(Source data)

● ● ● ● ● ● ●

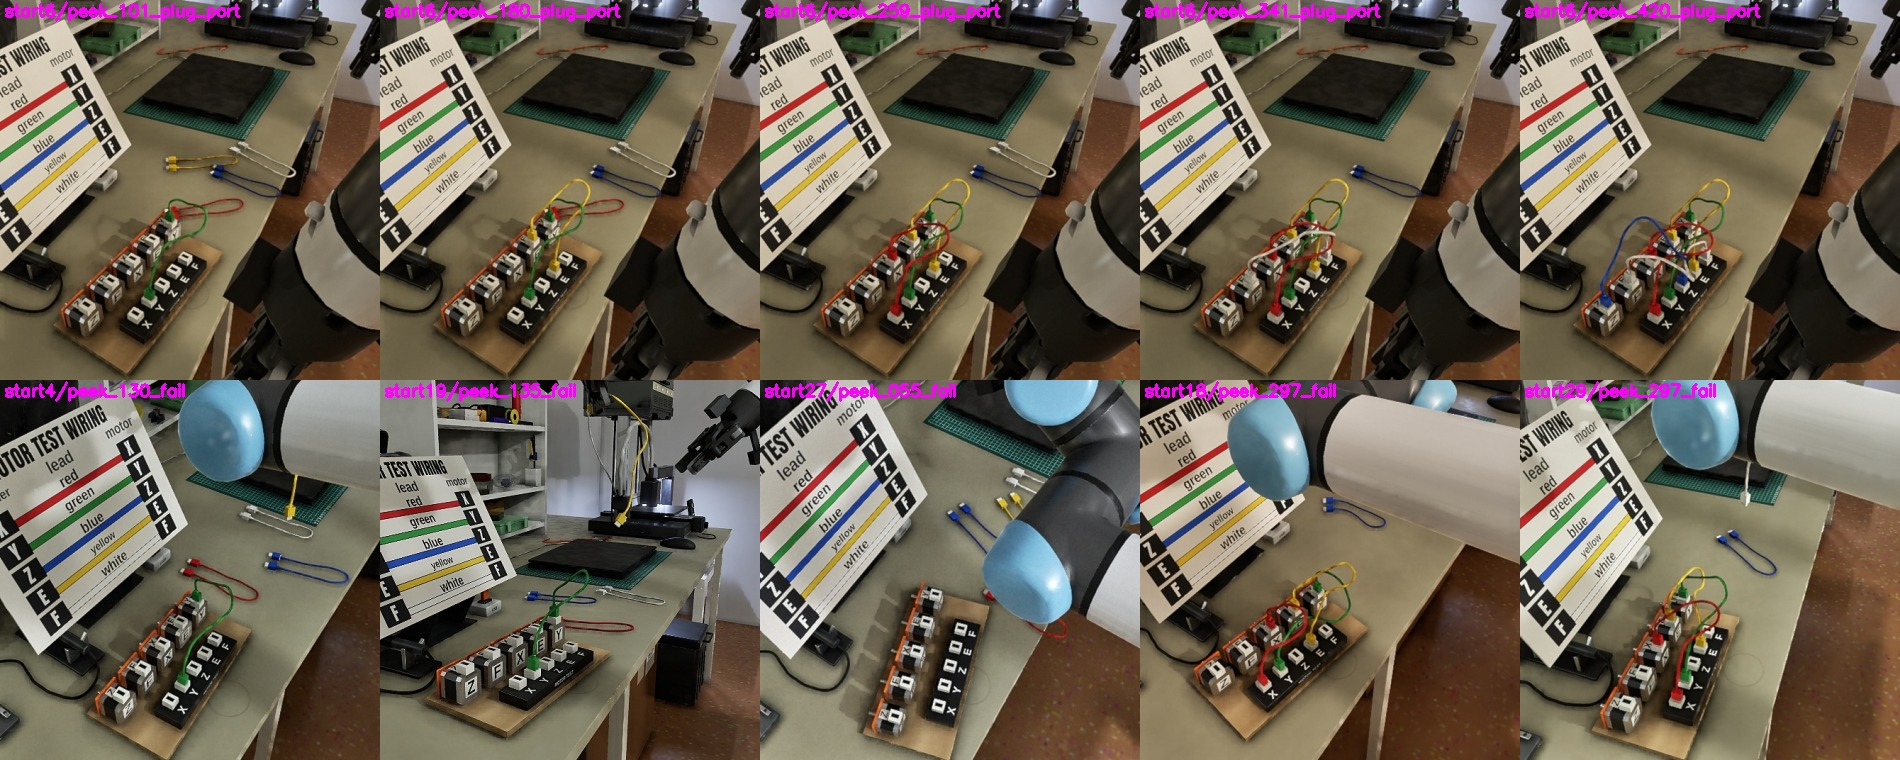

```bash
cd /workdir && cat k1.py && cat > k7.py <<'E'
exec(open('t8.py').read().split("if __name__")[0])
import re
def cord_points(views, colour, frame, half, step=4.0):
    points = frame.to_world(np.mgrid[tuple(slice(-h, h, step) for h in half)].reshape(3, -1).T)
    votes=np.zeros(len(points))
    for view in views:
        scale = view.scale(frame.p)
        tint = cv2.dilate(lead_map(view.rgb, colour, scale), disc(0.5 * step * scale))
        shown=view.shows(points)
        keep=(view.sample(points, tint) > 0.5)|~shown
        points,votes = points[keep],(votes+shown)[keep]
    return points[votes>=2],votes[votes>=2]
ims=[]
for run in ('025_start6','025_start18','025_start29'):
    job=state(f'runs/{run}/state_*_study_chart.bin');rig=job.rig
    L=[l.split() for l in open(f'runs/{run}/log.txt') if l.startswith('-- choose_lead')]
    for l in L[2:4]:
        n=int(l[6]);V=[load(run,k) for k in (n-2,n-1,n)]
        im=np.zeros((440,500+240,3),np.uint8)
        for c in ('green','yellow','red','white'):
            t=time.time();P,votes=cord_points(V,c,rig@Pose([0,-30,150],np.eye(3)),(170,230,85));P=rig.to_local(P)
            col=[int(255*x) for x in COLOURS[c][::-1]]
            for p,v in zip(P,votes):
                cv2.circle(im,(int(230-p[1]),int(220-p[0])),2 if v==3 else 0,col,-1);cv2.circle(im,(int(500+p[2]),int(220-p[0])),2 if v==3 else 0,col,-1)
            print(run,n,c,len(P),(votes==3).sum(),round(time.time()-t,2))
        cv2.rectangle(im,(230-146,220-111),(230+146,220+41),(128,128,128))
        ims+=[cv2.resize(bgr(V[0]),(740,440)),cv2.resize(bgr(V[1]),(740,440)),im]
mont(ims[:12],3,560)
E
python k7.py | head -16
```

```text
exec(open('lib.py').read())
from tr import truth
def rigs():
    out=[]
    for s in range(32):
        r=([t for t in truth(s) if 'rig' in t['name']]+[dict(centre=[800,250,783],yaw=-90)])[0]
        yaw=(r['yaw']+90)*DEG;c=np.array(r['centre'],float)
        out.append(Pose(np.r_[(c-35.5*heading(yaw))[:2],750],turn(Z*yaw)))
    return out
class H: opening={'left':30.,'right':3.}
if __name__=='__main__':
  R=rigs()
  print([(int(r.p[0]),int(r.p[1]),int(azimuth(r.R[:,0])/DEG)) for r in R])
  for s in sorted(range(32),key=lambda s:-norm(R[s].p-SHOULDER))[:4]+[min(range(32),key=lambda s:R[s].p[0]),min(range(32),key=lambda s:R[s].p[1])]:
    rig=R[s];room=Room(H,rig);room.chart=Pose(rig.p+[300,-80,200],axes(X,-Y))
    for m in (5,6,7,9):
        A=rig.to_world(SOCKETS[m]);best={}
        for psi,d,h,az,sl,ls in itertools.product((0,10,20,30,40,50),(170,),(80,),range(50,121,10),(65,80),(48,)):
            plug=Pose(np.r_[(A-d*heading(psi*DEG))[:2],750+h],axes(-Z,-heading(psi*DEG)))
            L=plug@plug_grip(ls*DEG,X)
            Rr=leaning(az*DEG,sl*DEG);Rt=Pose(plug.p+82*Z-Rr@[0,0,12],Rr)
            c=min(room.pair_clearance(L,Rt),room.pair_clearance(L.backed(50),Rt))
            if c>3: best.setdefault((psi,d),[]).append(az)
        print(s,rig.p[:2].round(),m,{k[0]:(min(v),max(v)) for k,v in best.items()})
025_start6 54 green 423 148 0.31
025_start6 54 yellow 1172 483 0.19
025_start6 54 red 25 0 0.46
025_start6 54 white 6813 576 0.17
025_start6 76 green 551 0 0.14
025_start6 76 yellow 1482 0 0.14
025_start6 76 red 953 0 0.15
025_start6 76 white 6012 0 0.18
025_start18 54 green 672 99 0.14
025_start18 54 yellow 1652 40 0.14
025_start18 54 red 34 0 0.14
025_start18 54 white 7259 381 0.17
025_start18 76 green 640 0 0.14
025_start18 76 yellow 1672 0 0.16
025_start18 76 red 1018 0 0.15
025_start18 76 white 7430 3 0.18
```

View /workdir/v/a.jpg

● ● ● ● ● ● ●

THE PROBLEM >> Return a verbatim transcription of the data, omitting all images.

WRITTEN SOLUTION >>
```bash
cd /workdir && cat k1.py && cat > k7.py <<'E'
exec(open('t8.py').read().split("if __name__")[0])
import re
def cord_points(views, colour, frame, half, step=4.0):
    points = frame.to_world(np.mgrid[tuple(slice(-h, h, step) for h in half)].reshape(3, -1).T)
    votes=np.zeros(len(points))
    for view in views:
        scale = view.scale(frame.p)
        tint = cv2.dilate(lead_map(view.rgb, colour, scale), disc(0.5 * step * scale))
        shown=view.shows(points)
        keep=(view.sample(points, tint) > 0.5)|~shown
        points,votes = points[keep],(votes+shown)[keep]
    return points[votes>=2],votes[votes>=2]
ims=[]
for run in ('025_start6','025_start18','025_start29'):
    job=state(f'runs/{run}/state_*_study_chart.bin');rig=job.rig
    L=[l.split() for l in open(f'runs/{run}/log.txt') if l.startswith('-- choose_lead')]
    for l in L[2:4]:
        n=int(l[6]);V=[load(run,k) for k in (n-2,n-1,n)]
        im=np.zeros((440,500+240,3),np.uint8)
        for c in ('green','yellow','red','white'):
            t=time.time();P,votes=cord_points(V,c,rig@Pose([0,-30,150],np.eye(3)),(170,230,85));P=rig.to_local(P)
            col=[int(255*x) for x in COLOURS[c][::-1]]
            for p,v in zip(P,votes):
                cv2.circle(im,(int(230-p[1]),int(220-p[0])),2 if v==3 else 0,col,-1);cv2.circle(im,(int(500+p[2]),int(220-p[0])),2 if v==3 else 0,col,-1)
            print(run,n,c,len(P),(votes==3).sum(),round(time.time()-t,2))
        cv2.rectangle(im,(230-146,220-111),(230+146,220+41),(128,128,128))
        ims+=[cv2.resize(bgr(V[0]),(740,440)),cv2.resize(bgr(V[1]),(740,440)),im]
mont(ims[:12],3,560)
E
python k7.py | head -16
```

```text
exec(open('lib.py').read())
from tr import truth
def rigs():
    out=[]
    for s in range(32):
        r=([t for t in truth(s) if 'rig' in t['name']]+[dict(centre=[800,250,783],yaw=-90)])[0]
        yaw=(r['yaw']+90)*DEG;c=np.array(r['centre'],float)
        out.append(Pose(np.r_[(c-35.5*heading(yaw))[:2],750],turn(Z*yaw)))
    return out
class H: opening={'left':30.,'right':3.}
if __name__=='__main__':
  R=rigs()
  print([(int(r.p[0]),int(r.p[1]),int(azimuth(r.R[:,0])/DEG)) for r in R])
  for s in sorted(range(32),key=lambda s:-norm(R[s].p-SHOULDER))[:4]+[min(range(32),key=lambda s:R[s].p[0]),min(range(32),key=lambda s:R[s].p[1])]:
    rig=R[s];room=Room(H,rig);room.chart=Pose(rig.p+[300,-80,200],axes(X,-Y))
    for m in (5,6,7,9):
        A=rig.to_world(SOCKETS[m]);best={}
        for psi,d,h,az,sl,ls in itertools.product((0,10,20,30,40,50),(170,),(80,),range(50,121,10),(65,80),(48,)):
            plug=Pose(np.r_[(A-d*heading(psi*DEG))[:2],750+h],axes(-Z,-heading(psi*DEG)))
            L=plug@plug_grip(ls*DEG,X)
            Rr=leaning(az*DEG,sl*DEG);Rt=Pose(plug.p+82*Z-Rr@[0,0,12],Rr)
            c=min(room.pair_clearance(L,Rt),room.pair_clearance(L.backed(50),Rt))
            if c>3: best.setdefault((psi,d),[]).append(az)
        print(s,rig.p[:2].round(),m,{k[0]:(min(v),max(v)) for k,v in best.items()})
025_start6 54 green 423 148 0.31
025_start6 54 yellow 1172 483 0.19
025_start6 54 red 25 0 0.46
025_start6 54 white 6813 576 0.17
025_start6 76 green 551 0 0.14
025_start6 76 yellow 1482 0 0.14
025_start6 76 red 953 0 0.15
025_start6 76 white 6012 0 0.18
025_start18 54 green 672 99 0.14
025_start18 54 yellow 1652 40 0.14
025_start18 54 red 34 0 0.14
025_start18 54 white 7259 381 0.17
025_start18 76 green 640 0 0.14
025_start18 76 yellow 1672 0 0.16
025_start18 76 red 1018 0 0.15
025_start18 76 white 7430 3 0.18
```

View /workdir/v/a.jpg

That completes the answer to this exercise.